I’m just now recovering from a financial mess created by mounting medical bills a few years ago. I’m finally able to put away a few dollars, not much, every month. To spend $1,000 on an airline ticket would completely wipe out any progress I’ve made. And, of course, it always costs more than the ticket to travel. Then there are all the expenses I can’t avoid forever, but have put off for several years now. Things like replacing my kitchen table chairs. At any moment they are going to completely fall apart, but I’ve put off buying new ones. I need new pots and pans etc. The cheap ones I bought in college, and am still using, look like hell.

A lot of it has to do with a lack of time off. I’m always terrified of using my days off for fear something will happen and I’ll need them to be sick or to go to the National Institutes of Health. That's just part of the reality of living with Hermansky-Pudlak Syndrome, if you're experiencing any complications. I miss sometimes a half a day or more of work just going to a regular doctor’s appointment – and there are times when I have to do that every few weeks. (Thank God this spring hasn’t been one of them.) What if I get into the drug trial and have to travel four times a year to NIH? There goes almost four weeks a year, including travel time, and that’s before I’ve had a single cold or done anything for the HPS Network, or had even a holiday off.

This is a tough issue because I don’t think family understands. My mom lives in Germany. My dad lives in Colorado Springs. My maternal grandmother lives in Wichita and my paternal grandmother lives in Delaware. My brother lives in Washington. And, we’re not even getting into my aunts, or visiting friends from college etc. Everyone wants me to visit, and everyone seems to get their feelings hurt when I don’t come, or go to see another part of the family etc.

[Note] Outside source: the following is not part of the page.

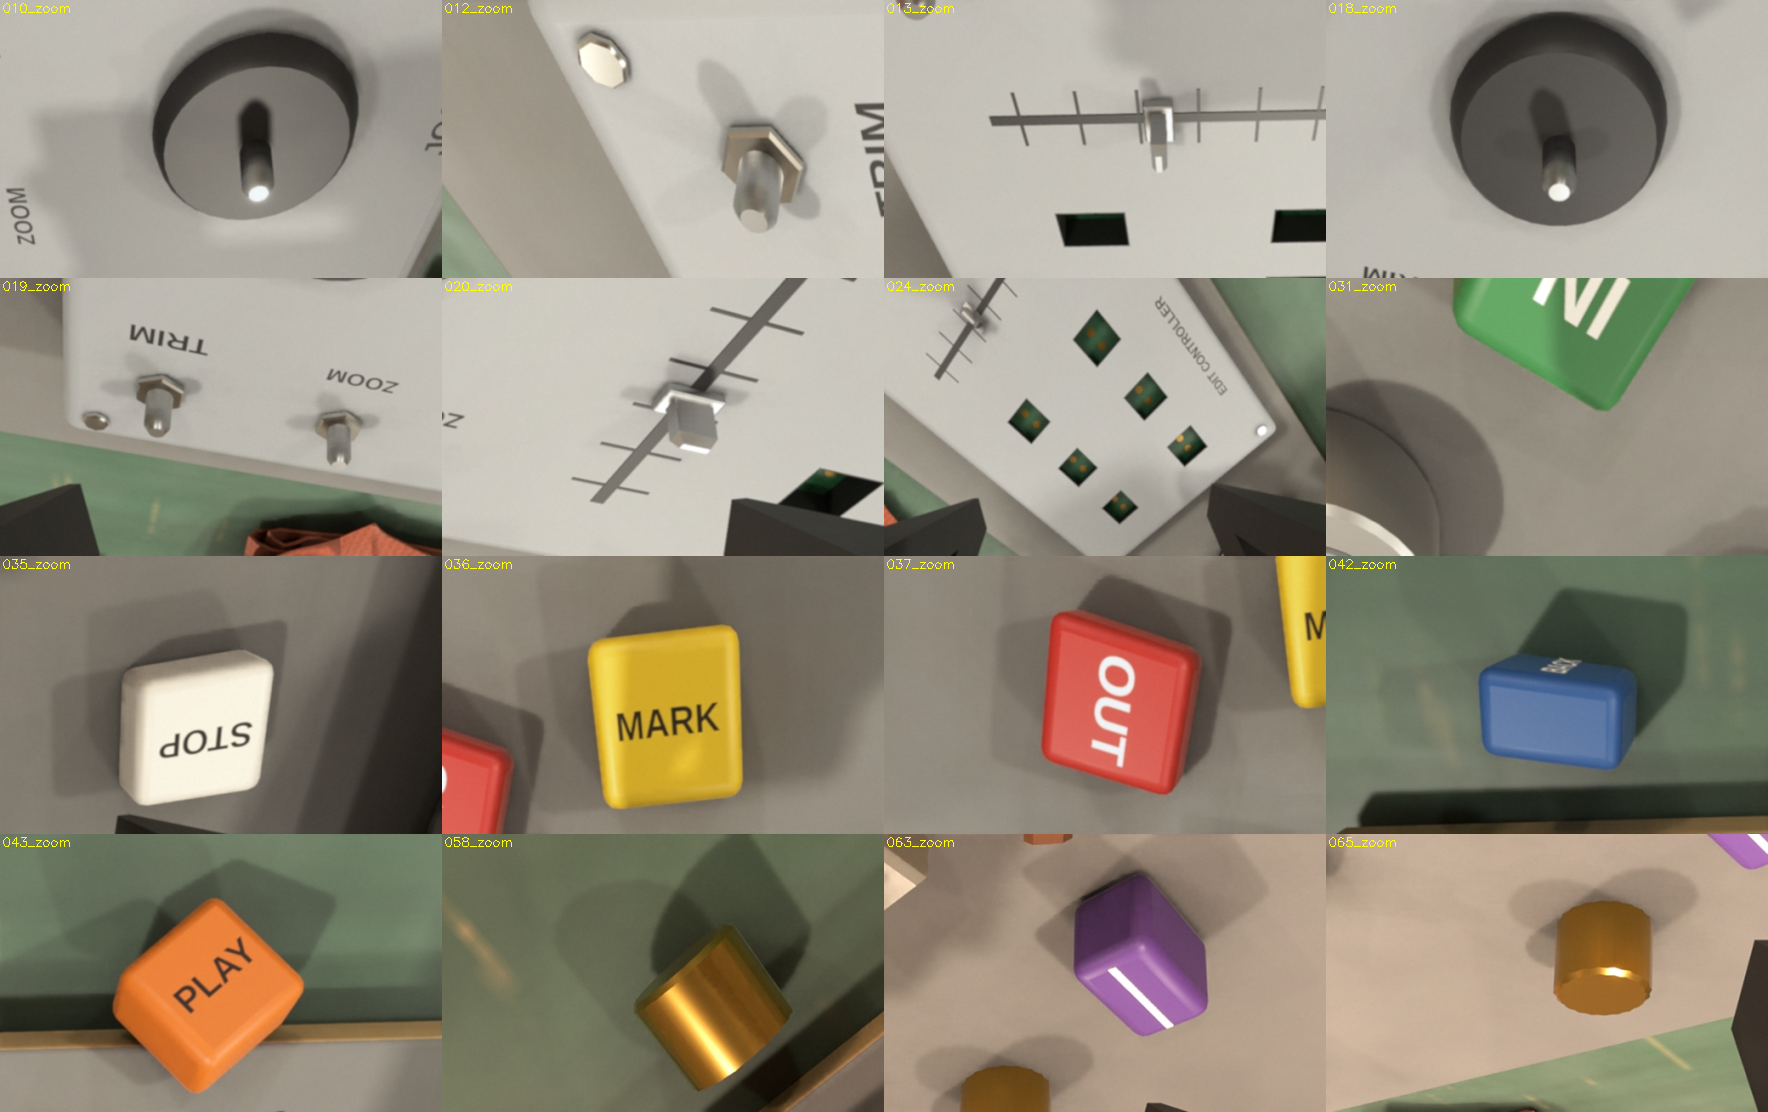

I’ve used quite a bit of my vacation time to do things for the HPS Network – and sometimes I wonder if family resents that. Again, I think it’s something they don’t always understand. Having a rare disease means treatment doesn’t just consist of going to the doctor. You’ve got to advocate for the research funding. You’ve got to push the drug company. You’ve got to work the politics to get the resources to keep things moving forward. You’ve got to network with the other patients. You’ve got to recruit people for the trials yourselves. You’ve got to read the medical journal articles to know what might help, and where to move next. There is no staff to do it. All that is just as much of my treatment as going to a doctor’s appointment. If I don’t do it, I might as well sit around and wait to die. I just don’t have the personality for that. I can’t cope if I don’t do something, or at least know it’s getting done.

Donna Appell asked me last week if I’d go to the Genetic Alliance meeting at the end of July. I think I can do it and only burn one vacation day.

“I’m worried about using all your days,” she said. “You need a vacation too.”

No doubt, but right now I’m so worried about the trial recruitment and several other things that I couldn’t relax if I did have a vacation. I can’t afford to go anywhere anyway. And, when the odd occasion arises that I do get a few days off, I invariably get depressed for at least part of them.

What I need is several months off just do deal with the psychological crap I’ve been through these past few years. But, that isn’t going to happen. So, having a few days off would probably only serve to open the Pandora’s box, yet not really give me enough time to process or do much about any of it. I’d be better off working on the cure than sitting around trying to relax.

This past week all my co-workers were sitting around comparing notes about what they plan to do for their vacations. I did feel angry and frustrated. Not at them, but just at this wacky reality that is my life.